ABSTRACT

Corporate governance, especially by financial institutions, has increasingly come under the spotlight as economies and governments have struggled to come to grips with the recent financial crisis. While predating the financial crisis, it is argued that limitations in regulatory structure and corporate governance contributed to the recent collapse of the finance company industry in New Zealand. This is illustrated by the Bridgecorp Finance Ltd failure. Bridgecorp was, by some measures, a successful company as it maximized the wealth of its owners; however, this was at the expense of depositors, who may have believed they were protected by New Zealand prudential regulation. Instead regulations, which should have offered some protection to depositors, were used to obfuscate the true financial situation as the Securities Commission, trustees and auditors appeared to be more concerned with compliance rather than the substance of underlying transactions. This allowed substantial shareholders on the Bridgecorp board of directors the opportunity to entrench themselves and disregard the interests of depositors while paying lip service to best practice corporate governance. Tragically, warnings given as early as 2003 of possible non-bank deposit taker (NBDT) failures such as Bridgecorp went unheeded. The costs of failures were ultimately borne by depositors, taxpayers and the New Zealand economy as a whole.

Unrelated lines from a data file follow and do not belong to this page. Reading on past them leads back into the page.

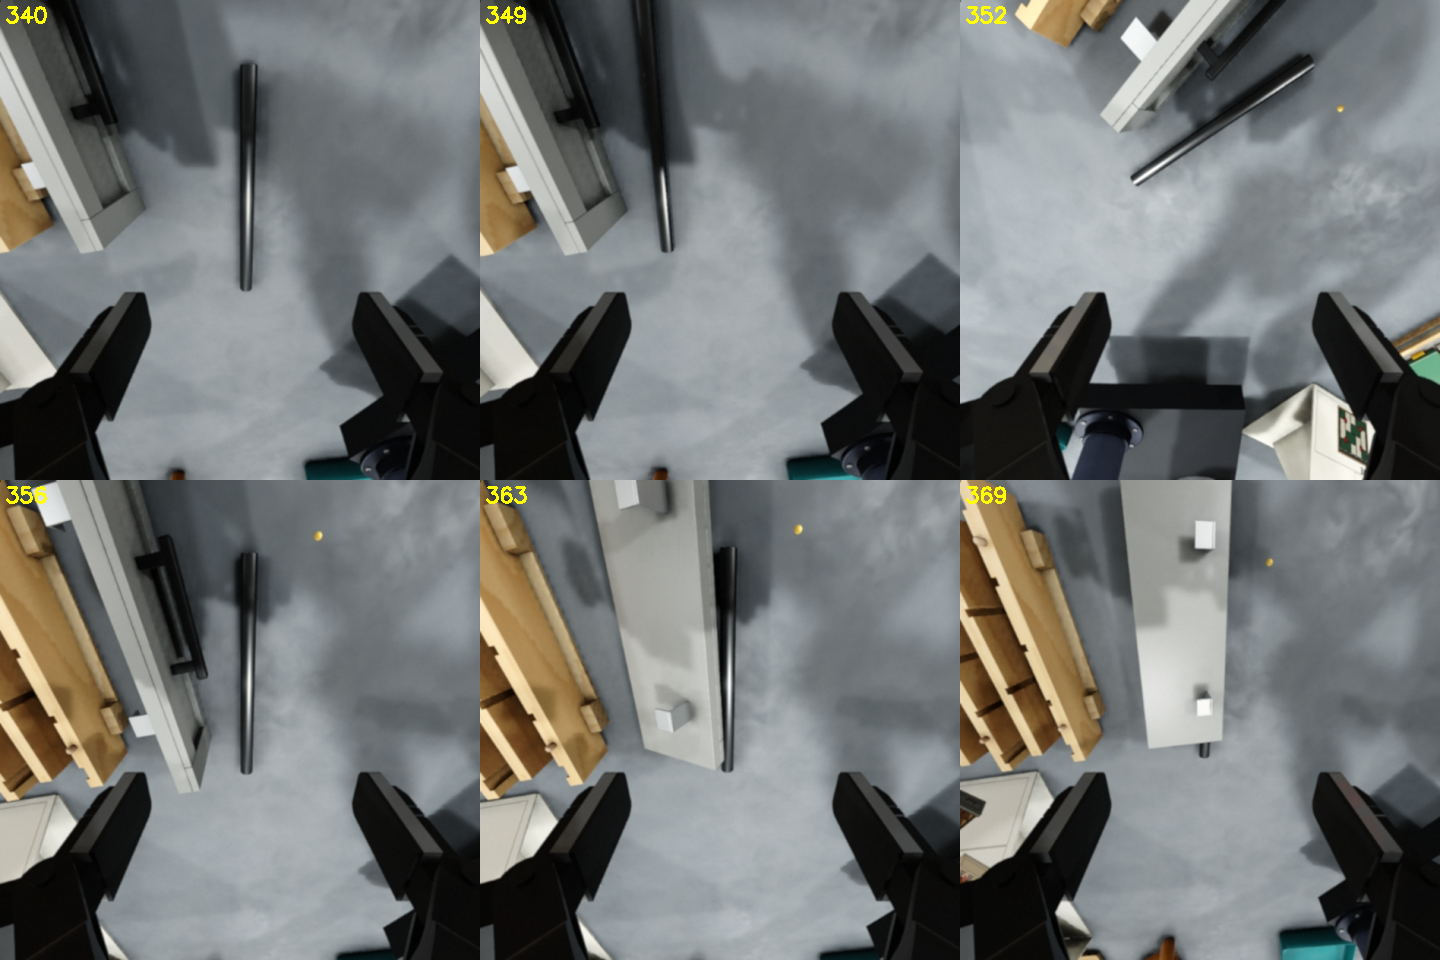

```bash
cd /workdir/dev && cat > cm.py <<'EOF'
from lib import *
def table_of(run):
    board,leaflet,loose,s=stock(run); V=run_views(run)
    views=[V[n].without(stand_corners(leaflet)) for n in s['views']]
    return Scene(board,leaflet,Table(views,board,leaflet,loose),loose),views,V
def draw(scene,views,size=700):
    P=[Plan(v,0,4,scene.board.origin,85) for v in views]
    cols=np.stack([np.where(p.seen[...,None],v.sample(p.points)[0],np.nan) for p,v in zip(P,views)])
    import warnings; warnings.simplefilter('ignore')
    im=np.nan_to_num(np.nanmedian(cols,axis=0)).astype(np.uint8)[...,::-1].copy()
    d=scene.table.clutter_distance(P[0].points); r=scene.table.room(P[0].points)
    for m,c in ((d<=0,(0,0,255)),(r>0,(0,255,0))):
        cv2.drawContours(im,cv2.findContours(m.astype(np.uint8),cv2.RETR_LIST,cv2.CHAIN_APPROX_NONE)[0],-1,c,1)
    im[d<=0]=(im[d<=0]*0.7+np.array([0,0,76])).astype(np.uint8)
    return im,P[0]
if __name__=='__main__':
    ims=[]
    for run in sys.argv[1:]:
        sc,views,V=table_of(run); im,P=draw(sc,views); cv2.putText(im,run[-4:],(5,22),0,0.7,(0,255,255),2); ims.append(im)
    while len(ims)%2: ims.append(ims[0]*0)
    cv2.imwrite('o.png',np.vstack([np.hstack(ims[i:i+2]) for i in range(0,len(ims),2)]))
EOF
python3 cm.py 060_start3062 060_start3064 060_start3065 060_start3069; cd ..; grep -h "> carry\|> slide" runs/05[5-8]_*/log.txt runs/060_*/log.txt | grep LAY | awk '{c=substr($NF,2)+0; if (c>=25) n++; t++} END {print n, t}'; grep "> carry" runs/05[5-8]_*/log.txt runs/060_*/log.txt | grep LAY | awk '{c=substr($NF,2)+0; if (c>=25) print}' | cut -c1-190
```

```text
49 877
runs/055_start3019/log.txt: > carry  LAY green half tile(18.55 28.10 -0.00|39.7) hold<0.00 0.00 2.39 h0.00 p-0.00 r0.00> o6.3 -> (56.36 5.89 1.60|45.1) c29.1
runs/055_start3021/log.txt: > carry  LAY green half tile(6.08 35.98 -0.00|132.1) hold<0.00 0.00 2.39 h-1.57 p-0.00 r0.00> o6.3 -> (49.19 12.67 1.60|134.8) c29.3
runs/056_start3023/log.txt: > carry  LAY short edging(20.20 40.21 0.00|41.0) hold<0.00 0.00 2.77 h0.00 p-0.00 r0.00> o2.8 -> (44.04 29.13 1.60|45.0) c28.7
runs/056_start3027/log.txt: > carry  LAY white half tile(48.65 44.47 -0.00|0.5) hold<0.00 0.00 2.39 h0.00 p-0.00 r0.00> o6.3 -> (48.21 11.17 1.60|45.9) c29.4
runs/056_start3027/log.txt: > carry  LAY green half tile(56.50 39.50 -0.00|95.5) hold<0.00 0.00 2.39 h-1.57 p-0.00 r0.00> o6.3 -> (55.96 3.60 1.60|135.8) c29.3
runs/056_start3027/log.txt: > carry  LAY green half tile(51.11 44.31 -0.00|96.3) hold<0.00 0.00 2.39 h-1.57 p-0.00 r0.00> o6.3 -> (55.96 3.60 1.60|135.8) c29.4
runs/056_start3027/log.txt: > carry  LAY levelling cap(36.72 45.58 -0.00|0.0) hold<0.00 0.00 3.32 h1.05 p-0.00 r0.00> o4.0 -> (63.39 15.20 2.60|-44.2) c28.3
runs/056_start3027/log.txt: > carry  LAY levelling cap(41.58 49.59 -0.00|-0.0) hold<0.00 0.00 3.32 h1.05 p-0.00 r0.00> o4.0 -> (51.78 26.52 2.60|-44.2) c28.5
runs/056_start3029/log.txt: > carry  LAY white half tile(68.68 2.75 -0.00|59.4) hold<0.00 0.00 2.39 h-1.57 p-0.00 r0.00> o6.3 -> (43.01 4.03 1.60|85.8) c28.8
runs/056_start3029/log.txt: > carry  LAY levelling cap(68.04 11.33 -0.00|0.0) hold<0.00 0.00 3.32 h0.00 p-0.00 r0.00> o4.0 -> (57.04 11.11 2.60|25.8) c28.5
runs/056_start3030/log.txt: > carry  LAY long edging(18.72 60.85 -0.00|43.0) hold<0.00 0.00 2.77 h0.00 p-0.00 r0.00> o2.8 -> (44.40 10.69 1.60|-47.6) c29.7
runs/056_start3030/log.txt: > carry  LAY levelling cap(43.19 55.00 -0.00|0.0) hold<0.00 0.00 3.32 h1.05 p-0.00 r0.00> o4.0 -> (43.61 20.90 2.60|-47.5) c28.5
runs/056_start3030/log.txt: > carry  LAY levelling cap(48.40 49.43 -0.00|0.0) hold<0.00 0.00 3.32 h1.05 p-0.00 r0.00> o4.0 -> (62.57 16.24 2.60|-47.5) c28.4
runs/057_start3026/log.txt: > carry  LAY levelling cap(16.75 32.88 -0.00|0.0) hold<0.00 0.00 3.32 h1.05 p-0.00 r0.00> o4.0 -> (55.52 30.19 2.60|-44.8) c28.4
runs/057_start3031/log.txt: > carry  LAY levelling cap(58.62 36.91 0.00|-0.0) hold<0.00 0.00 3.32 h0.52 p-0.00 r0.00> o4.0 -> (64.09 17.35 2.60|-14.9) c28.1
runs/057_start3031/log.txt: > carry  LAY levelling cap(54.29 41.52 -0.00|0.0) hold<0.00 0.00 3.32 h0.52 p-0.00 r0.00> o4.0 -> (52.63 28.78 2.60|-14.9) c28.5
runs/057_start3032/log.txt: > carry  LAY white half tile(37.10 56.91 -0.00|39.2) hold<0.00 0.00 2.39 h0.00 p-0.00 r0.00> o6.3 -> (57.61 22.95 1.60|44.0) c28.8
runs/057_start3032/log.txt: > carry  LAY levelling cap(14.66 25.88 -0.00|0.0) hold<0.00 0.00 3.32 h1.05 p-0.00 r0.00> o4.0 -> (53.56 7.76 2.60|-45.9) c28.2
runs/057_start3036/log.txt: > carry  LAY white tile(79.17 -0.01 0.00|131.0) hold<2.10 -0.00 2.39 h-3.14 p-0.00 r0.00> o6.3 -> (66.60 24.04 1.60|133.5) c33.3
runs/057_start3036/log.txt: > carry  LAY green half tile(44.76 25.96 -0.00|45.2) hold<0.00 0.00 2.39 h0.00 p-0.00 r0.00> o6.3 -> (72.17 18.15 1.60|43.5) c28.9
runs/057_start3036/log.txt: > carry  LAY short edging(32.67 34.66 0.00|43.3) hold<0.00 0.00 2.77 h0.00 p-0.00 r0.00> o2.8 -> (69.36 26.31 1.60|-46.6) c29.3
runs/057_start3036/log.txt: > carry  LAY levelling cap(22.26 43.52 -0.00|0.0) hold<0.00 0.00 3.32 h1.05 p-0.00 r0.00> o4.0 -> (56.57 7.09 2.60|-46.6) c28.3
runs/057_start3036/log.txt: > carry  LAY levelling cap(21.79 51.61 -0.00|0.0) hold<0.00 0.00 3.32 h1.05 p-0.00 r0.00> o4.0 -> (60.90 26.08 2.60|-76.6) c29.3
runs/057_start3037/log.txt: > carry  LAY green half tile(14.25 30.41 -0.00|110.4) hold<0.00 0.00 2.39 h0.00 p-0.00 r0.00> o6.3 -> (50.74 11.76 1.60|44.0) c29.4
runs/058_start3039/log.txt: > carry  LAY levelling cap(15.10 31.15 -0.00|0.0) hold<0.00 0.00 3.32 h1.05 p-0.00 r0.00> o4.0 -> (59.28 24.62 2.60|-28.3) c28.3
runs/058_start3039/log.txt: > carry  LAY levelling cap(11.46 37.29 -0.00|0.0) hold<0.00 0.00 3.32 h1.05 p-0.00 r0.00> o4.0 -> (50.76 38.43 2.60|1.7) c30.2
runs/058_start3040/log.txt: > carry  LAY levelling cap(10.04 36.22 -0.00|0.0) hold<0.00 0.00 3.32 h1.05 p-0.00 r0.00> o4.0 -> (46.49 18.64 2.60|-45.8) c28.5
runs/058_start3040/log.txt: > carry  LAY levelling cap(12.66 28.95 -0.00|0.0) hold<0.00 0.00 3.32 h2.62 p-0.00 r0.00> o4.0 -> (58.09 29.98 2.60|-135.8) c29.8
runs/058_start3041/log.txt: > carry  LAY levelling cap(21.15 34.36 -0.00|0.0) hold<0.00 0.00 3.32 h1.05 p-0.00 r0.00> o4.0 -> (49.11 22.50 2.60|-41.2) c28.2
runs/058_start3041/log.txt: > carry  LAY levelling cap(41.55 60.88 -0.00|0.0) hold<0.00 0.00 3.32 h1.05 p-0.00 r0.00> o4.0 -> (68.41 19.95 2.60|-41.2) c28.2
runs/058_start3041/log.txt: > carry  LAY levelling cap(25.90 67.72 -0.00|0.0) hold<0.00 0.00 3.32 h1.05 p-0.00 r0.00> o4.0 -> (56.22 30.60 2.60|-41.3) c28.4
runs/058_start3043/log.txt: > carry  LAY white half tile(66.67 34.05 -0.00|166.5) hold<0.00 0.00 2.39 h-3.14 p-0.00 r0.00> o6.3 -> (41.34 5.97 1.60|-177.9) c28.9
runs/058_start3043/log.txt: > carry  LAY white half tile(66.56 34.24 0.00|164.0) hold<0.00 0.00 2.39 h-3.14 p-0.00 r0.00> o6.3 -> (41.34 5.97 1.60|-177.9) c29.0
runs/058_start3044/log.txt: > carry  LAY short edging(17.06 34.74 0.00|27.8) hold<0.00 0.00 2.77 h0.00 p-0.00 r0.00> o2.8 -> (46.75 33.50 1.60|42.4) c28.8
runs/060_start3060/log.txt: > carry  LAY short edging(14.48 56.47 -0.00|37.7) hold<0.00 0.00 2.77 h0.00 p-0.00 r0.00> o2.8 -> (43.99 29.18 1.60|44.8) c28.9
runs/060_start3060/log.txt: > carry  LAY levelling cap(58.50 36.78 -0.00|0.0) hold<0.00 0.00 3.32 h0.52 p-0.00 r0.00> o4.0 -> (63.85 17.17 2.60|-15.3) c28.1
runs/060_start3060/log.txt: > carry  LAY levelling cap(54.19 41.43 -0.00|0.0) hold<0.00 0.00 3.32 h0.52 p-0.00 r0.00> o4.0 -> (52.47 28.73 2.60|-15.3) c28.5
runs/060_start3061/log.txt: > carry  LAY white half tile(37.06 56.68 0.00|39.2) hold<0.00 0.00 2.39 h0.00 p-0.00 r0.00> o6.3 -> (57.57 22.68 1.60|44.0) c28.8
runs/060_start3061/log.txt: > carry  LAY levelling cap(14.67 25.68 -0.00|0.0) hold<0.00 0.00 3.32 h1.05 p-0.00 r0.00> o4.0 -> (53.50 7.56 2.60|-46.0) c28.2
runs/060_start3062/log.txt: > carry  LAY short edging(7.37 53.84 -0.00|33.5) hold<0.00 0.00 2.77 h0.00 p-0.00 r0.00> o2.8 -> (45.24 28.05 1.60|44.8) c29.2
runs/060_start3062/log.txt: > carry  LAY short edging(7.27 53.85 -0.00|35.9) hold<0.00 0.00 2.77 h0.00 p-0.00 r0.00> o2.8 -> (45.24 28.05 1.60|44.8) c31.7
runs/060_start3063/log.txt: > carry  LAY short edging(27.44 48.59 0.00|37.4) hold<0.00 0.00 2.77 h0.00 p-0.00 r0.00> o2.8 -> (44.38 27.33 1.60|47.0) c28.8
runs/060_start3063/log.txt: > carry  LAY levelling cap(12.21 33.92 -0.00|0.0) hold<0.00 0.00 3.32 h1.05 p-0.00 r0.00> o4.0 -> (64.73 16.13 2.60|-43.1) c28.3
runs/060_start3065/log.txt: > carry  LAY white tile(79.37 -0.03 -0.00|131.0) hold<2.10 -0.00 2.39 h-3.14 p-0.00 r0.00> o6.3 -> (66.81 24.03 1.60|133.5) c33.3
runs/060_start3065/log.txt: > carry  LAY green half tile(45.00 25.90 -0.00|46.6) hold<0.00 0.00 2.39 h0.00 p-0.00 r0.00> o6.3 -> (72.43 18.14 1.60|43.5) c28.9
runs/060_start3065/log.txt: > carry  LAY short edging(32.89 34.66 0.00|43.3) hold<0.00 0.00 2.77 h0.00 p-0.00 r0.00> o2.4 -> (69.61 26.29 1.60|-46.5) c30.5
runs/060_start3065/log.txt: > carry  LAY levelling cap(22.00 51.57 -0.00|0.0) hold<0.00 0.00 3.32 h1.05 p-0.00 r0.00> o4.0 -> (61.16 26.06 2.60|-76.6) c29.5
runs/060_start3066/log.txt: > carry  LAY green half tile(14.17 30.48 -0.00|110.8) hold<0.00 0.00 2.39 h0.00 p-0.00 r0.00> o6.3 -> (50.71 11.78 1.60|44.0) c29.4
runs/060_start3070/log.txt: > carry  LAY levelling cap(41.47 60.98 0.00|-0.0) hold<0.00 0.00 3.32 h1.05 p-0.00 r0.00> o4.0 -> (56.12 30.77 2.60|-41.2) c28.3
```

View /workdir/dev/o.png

New Zealand has a venerable tradition of using trust and transparency to regulate its financial markets. The benefits of such an approach include the empowerment and individual accountability of institutions, who then can act on shared beliefs to obtain optimal benefits for the society at large. The social contract that underlies the principal of trust and ethical behaviour can and has added value beyond expectations. It can also reduce compliance costs. But, a regulatory system based on trust, ethical behaviour and transparency will have few oversight mechanisms in place to regulate behaviour. If trust and transparency principles are violated, sub-optimal outcomes can and will occur. This was the case in the New Zealand finance company industry.